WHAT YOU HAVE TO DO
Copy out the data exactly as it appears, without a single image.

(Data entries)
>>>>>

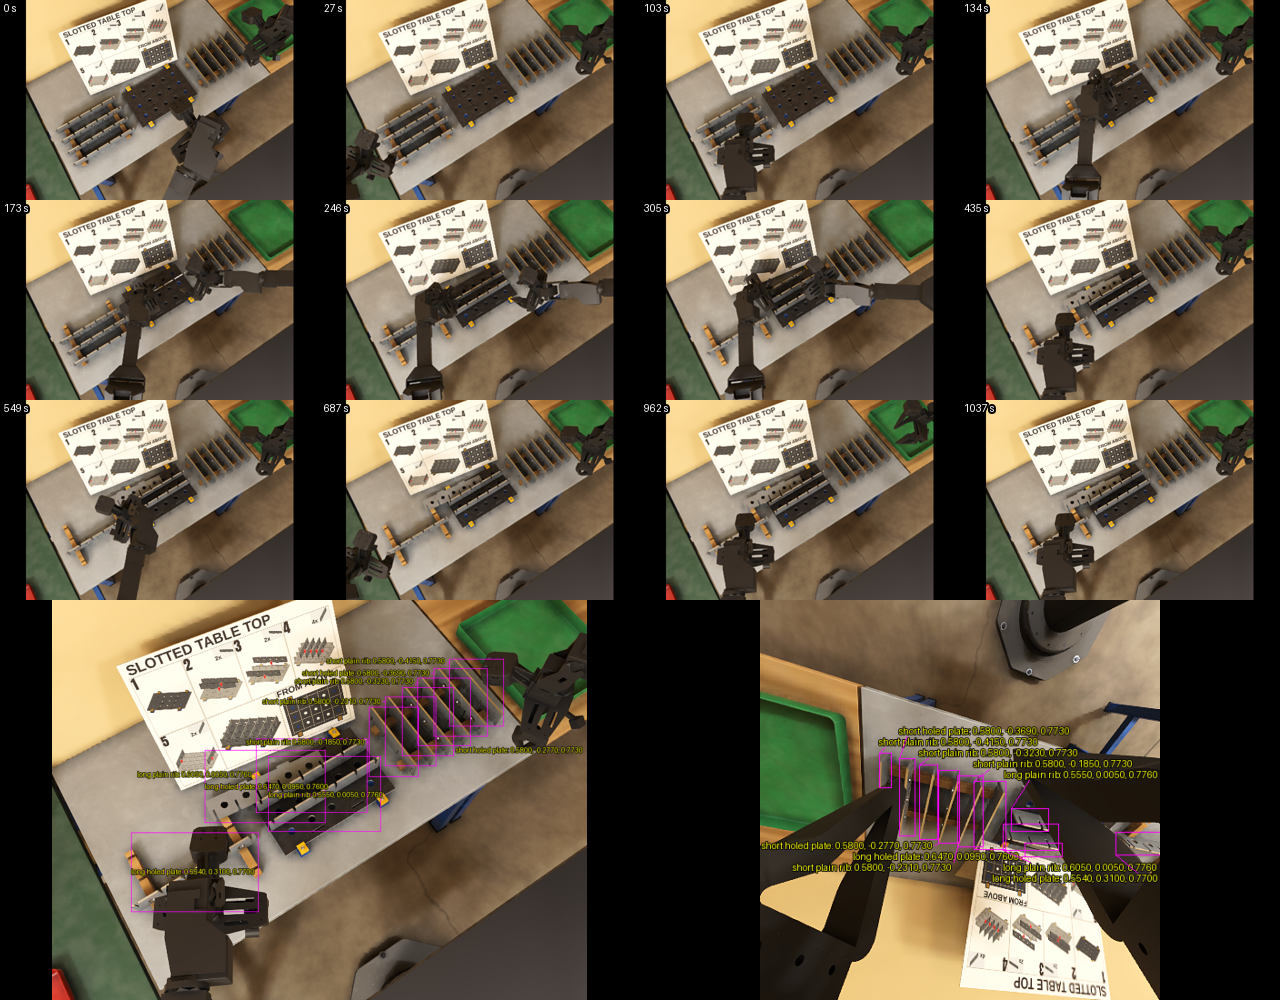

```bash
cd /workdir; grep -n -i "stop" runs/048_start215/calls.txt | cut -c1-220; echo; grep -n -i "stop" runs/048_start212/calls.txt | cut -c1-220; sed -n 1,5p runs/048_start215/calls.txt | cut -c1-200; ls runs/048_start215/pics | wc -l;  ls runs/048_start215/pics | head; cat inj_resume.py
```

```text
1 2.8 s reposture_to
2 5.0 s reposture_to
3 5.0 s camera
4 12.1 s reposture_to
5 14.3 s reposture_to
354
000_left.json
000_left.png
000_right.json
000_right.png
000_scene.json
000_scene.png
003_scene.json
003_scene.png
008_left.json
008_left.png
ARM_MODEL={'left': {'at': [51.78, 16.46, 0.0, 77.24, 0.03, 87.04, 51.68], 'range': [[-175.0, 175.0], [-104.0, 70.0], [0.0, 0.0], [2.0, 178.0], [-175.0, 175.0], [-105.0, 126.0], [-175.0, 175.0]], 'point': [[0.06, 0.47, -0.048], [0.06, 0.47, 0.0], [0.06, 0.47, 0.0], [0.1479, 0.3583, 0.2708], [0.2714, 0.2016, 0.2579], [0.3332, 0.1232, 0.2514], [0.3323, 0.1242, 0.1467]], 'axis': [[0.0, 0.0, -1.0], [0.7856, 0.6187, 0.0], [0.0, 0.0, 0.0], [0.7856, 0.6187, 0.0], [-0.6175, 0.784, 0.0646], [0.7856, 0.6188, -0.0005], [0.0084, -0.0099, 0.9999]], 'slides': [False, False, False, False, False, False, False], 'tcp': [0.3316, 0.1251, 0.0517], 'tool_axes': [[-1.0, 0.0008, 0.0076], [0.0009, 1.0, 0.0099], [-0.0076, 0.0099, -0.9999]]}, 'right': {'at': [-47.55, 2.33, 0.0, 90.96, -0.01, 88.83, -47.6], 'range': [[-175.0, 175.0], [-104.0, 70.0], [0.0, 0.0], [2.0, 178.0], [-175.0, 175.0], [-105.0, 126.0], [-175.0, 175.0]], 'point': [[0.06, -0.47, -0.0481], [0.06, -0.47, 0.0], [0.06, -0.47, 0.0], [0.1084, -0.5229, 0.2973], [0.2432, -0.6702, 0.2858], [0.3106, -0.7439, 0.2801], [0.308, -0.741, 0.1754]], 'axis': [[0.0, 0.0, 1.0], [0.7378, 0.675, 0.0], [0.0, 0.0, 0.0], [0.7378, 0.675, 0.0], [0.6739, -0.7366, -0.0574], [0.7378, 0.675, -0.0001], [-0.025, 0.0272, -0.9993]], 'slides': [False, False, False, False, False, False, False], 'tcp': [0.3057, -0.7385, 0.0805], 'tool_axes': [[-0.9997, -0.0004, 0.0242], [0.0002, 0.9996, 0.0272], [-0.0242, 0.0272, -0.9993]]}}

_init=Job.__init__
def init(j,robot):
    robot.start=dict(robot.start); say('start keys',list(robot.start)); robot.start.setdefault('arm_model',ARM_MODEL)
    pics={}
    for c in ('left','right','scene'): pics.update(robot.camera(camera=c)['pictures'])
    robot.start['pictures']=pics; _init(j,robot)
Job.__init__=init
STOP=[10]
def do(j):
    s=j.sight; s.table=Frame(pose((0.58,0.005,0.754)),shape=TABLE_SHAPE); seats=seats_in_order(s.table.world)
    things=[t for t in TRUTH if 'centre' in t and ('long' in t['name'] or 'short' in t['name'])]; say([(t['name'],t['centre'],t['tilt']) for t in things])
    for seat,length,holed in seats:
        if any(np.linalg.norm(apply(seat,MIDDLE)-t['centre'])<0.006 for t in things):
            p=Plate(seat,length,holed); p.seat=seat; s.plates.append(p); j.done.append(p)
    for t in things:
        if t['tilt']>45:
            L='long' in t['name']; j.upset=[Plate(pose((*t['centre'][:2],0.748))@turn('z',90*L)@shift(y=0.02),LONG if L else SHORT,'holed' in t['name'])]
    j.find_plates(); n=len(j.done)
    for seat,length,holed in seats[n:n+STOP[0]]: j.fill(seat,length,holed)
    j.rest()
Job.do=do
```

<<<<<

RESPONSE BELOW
```bash
cd /workdir; grep -n -i "stop" runs/048_start215/calls.txt | cut -c1-220; echo; grep -n -i "stop" runs/048_start212/calls.txt | cut -c1-220; sed -n 1,5p runs/048_start215/calls.txt | cut -c1-200; ls runs/048_start215/pics | wc -l;  ls runs/048_start215/pics | head; cat inj_resume.py
```

```text
1 2.8 s reposture_to
2 5.0 s reposture_to
3 5.0 s camera
4 12.1 s reposture_to
5 14.3 s reposture_to
354
000_left.json
000_left.png
000_right.json
000_right.png
000_scene.json
000_scene.png
003_scene.json
003_scene.png
008_left.json
008_left.png
ARM_MODEL={'left': {'at': [51.78, 16.46, 0.0, 77.24, 0.03, 87.04, 51.68], 'range': [[-175.0, 175.0], [-104.0, 70.0], [0.0, 0.0], [2.0, 178.0], [-175.0, 175.0], [-105.0, 126.0], [-175.0, 175.0]], 'point': [[0.06, 0.47, -0.048], [0.06, 0.47, 0.0], [0.06, 0.47, 0.0], [0.1479, 0.3583, 0.2708], [0.2714, 0.2016, 0.2579], [0.3332, 0.1232, 0.2514], [0.3323, 0.1242, 0.1467]], 'axis': [[0.0, 0.0, -1.0], [0.7856, 0.6187, 0.0], [0.0, 0.0, 0.0], [0.7856, 0.6187, 0.0], [-0.6175, 0.784, 0.0646], [0.7856, 0.6188, -0.0005], [0.0084, -0.0099, 0.9999]], 'slides': [False, False, False, False, False, False, False], 'tcp': [0.3316, 0.1251, 0.0517], 'tool_axes': [[-1.0, 0.0008, 0.0076], [0.0009, 1.0, 0.0099], [-0.0076, 0.0099, -0.9999]]}, 'right': {'at': [-47.55, 2.33, 0.0, 90.96, -0.01, 88.83, -47.6], 'range': [[-175.0, 175.0], [-104.0, 70.0], [0.0, 0.0], [2.0, 178.0], [-175.0, 175.0], [-105.0, 126.0], [-175.0, 175.0]], 'point': [[0.06, -0.47, -0.0481], [0.06, -0.47, 0.0], [0.06, -0.47, 0.0], [0.1084, -0.5229, 0.2973], [0.2432, -0.6702, 0.2858], [0.3106, -0.7439, 0.2801], [0.308, -0.741, 0.1754]], 'axis': [[0.0, 0.0, 1.0], [0.7378, 0.675, 0.0], [0.0, 0.0, 0.0], [0.7378, 0.675, 0.0], [0.6739, -0.7366, -0.0574], [0.7378, 0.675, -0.0001], [-0.025, 0.0272, -0.9993]], 'slides': [False, False, False, False, False, False, False], 'tcp': [0.3057, -0.7385, 0.0805], 'tool_axes': [[-0.9997, -0.0004, 0.0242], [0.0002, 0.9996, 0.0272], [-0.0242, 0.0272, -0.9993]]}}

_init=Job.__init__
def init(j,robot):
    robot.start=dict(robot.start); say('start keys',list(robot.start)); robot.start.setdefault('arm_model',ARM_MODEL)
    pics={}
    for c in ('left','right','scene'): pics.update(robot.camera(camera=c)['pictures'])
    robot.start['pictures']=pics; _init(j,robot)
Job.__init__=init
STOP=[10]
def do(j):
    s=j.sight; s.table=Frame(pose((0.58,0.005,0.754)),shape=TABLE_SHAPE); seats=seats_in_order(s.table.world)
    things=[t for t in TRUTH if 'centre' in t and ('long' in t['name'] or 'short' in t['name'])]; say([(t['name'],t['centre'],t['tilt']) for t in things])
    for seat,length,holed in seats:
        if any(np.linalg.norm(apply(seat,MIDDLE)-t['centre'])<0.006 for t in things):
            p=Plate(seat,length,holed); p.seat=seat; s.plates.append(p); j.done.append(p)
    for t in things:
        if t['tilt']>45:
            L='long' in t['name']; j.upset=[Plate(pose((*t['centre'][:2],0.748))@turn('z',90*L)@shift(y=0.02),LONG if L else SHORT,'holed' in t['name'])]
    j.find_plates(); n=len(j.done)
    for seat,length,holed in seats[n:n+STOP[0]]: j.fill(seat,length,holed)
    j.rest()
Job.do=do
```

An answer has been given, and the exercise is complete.